Nonetheless, Clooney wouldn’t miss an opportunity to play parts when they’re right. So when director Alexander Payne offered him the lead role, Matt King, in his new movie The Descendants last year, Clooney instantly obliged.
“I really wanted to do a film with Alexander Payne. I love him and he’s a great guy and one of my favourite film makers of all time,” Clooney enthuses.
Set in Hawaii, The Descendants follows real estate lawyer Matt King as he tries to reconnect with his mischievous daughters, whom he has neglected for years, after his cheating wife suffers a boat accident and falls into a coma.
The famously devout bachelor, who’s eschewed marriage since failing previously as husband, was not deterred by the challenge of playing a family man and delivers a convincing performance.
“As a professional actor, your job is to relate,” he stresses.” I can certainly relate to the difficulties this guy is going through.
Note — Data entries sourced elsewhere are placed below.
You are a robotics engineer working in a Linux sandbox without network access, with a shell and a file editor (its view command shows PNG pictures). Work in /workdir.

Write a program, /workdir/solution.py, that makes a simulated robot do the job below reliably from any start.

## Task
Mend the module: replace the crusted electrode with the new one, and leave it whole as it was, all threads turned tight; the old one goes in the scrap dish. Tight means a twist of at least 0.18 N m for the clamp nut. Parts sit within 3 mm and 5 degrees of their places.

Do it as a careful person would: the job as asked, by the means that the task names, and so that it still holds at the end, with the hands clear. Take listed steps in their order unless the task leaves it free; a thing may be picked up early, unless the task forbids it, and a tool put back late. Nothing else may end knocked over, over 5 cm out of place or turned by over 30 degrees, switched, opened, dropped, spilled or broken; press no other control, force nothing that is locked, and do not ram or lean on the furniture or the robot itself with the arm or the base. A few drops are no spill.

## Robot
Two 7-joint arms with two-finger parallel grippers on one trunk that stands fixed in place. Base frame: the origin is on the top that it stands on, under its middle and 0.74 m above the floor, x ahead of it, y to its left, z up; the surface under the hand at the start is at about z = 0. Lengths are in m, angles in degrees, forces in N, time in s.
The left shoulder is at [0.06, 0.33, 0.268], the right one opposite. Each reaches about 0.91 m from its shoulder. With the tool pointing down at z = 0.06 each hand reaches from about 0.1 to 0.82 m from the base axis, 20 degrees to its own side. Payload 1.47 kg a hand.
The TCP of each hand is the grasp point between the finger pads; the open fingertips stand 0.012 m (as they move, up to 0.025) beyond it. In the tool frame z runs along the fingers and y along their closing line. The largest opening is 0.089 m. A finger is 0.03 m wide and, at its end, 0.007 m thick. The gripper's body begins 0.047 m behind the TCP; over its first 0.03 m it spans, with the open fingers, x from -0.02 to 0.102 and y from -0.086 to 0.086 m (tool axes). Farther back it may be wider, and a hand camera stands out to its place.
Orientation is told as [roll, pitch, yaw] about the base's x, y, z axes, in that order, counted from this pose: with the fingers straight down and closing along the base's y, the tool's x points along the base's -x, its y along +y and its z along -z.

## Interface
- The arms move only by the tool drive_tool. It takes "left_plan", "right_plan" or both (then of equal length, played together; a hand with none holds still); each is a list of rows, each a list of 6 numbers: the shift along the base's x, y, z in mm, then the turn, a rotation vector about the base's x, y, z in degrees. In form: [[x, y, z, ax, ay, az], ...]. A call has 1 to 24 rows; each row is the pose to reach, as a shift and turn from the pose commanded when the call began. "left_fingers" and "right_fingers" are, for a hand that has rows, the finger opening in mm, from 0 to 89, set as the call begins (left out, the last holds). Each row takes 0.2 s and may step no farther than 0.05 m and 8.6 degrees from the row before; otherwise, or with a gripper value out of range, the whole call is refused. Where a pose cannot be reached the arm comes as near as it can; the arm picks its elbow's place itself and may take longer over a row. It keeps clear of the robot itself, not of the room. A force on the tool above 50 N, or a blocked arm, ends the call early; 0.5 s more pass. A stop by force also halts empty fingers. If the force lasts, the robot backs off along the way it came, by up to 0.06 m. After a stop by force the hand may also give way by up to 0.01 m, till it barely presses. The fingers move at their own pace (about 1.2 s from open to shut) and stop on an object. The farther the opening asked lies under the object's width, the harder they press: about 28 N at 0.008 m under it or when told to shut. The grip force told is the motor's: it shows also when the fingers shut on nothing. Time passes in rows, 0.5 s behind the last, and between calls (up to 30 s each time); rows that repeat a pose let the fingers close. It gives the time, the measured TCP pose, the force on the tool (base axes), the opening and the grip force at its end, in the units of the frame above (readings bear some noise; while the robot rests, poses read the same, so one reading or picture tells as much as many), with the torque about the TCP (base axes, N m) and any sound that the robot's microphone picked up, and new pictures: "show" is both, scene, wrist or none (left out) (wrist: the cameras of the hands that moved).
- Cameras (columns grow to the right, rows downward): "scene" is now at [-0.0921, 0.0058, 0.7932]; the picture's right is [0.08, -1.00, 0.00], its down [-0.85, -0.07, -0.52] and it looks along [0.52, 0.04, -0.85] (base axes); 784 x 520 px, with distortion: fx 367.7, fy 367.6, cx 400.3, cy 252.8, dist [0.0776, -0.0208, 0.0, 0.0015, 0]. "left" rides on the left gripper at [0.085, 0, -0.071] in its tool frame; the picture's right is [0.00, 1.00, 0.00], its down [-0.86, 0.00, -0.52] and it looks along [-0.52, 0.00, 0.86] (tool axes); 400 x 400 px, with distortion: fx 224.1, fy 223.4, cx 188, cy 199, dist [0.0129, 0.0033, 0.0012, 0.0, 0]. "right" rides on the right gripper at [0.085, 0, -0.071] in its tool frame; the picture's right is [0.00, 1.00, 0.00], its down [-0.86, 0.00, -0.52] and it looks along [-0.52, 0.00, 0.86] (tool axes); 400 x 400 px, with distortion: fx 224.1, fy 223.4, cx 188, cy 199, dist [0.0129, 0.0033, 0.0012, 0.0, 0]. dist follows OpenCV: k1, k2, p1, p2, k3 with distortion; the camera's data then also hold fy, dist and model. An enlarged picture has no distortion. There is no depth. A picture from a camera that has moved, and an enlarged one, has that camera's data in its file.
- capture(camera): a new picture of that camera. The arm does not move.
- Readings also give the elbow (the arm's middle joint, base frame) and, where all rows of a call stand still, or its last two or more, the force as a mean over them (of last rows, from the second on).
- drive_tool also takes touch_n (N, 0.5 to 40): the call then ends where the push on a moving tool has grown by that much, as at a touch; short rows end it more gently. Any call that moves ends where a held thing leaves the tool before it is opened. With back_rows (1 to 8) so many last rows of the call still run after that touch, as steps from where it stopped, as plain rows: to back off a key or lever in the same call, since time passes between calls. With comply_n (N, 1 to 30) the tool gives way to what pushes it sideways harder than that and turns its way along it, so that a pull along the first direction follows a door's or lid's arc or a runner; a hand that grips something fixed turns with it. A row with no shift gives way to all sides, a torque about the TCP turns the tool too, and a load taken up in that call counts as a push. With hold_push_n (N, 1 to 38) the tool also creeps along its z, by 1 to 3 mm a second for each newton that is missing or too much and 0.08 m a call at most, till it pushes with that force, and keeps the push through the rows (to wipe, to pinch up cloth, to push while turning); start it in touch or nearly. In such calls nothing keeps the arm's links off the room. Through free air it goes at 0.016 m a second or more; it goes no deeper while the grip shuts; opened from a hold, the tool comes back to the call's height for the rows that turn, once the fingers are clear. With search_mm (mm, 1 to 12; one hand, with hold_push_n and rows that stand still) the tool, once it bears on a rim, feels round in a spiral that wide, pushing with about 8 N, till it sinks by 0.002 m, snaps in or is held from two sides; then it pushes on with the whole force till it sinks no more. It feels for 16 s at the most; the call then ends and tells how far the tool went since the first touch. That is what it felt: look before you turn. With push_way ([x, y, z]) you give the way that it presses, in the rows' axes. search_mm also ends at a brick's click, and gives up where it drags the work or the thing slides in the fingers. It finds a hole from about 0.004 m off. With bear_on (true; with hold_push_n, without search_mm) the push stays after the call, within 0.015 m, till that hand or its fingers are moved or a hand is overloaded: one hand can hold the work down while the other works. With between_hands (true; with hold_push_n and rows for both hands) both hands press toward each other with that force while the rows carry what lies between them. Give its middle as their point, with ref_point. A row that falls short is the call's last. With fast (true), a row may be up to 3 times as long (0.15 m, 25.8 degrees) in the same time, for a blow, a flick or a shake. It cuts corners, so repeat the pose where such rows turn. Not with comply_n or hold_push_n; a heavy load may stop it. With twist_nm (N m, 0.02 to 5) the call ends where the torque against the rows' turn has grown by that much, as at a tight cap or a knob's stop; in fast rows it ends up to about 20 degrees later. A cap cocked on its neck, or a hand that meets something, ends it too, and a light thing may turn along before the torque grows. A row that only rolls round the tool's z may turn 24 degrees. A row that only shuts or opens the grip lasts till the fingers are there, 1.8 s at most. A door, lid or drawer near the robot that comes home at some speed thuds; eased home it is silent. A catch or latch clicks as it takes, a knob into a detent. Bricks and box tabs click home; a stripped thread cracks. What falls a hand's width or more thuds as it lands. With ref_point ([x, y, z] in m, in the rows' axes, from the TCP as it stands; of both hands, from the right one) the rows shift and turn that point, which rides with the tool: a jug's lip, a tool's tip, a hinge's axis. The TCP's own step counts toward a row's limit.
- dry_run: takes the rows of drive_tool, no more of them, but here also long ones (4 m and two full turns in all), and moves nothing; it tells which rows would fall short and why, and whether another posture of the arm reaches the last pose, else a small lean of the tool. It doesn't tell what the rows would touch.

Part of my job is actually to do what is asked of me in the script and not have to worry about whether it directly pertains to me in some way or not. You don’t have to actually shoot heroin to play a drug addict and I find that in many ways our job is to portray what other people have experienced in their life as well as the ones we have.”
In spite of being one of the busiest stars in Hollywood, Clooney is also the most visible. Exuding cheerfulness and happiness, he is invariably accompanied by a gorgeous lady. But behind this veneer of perfection, there is a restless soul anguished by doubts and fears, like the rest of us.
“Being in the world that I live in and working in an art form, you have to constantly be changing and asking different questions and questioning yourself and questioning everybody around you and wondering if you’re doing what you should be doing in life.
“I don’t sleep much; I wish I slept more. I have this drive not to be sitting still and so my biggest fear in the world would be to be doing the same thing 10 years from now.”
Suddenly, this solemn statement impregnates the room with a intense silence. Clooney senses it and promptly punctures it with his sword of blithesome charm.
“Now I got you depressed,” he laughs, triumphantly.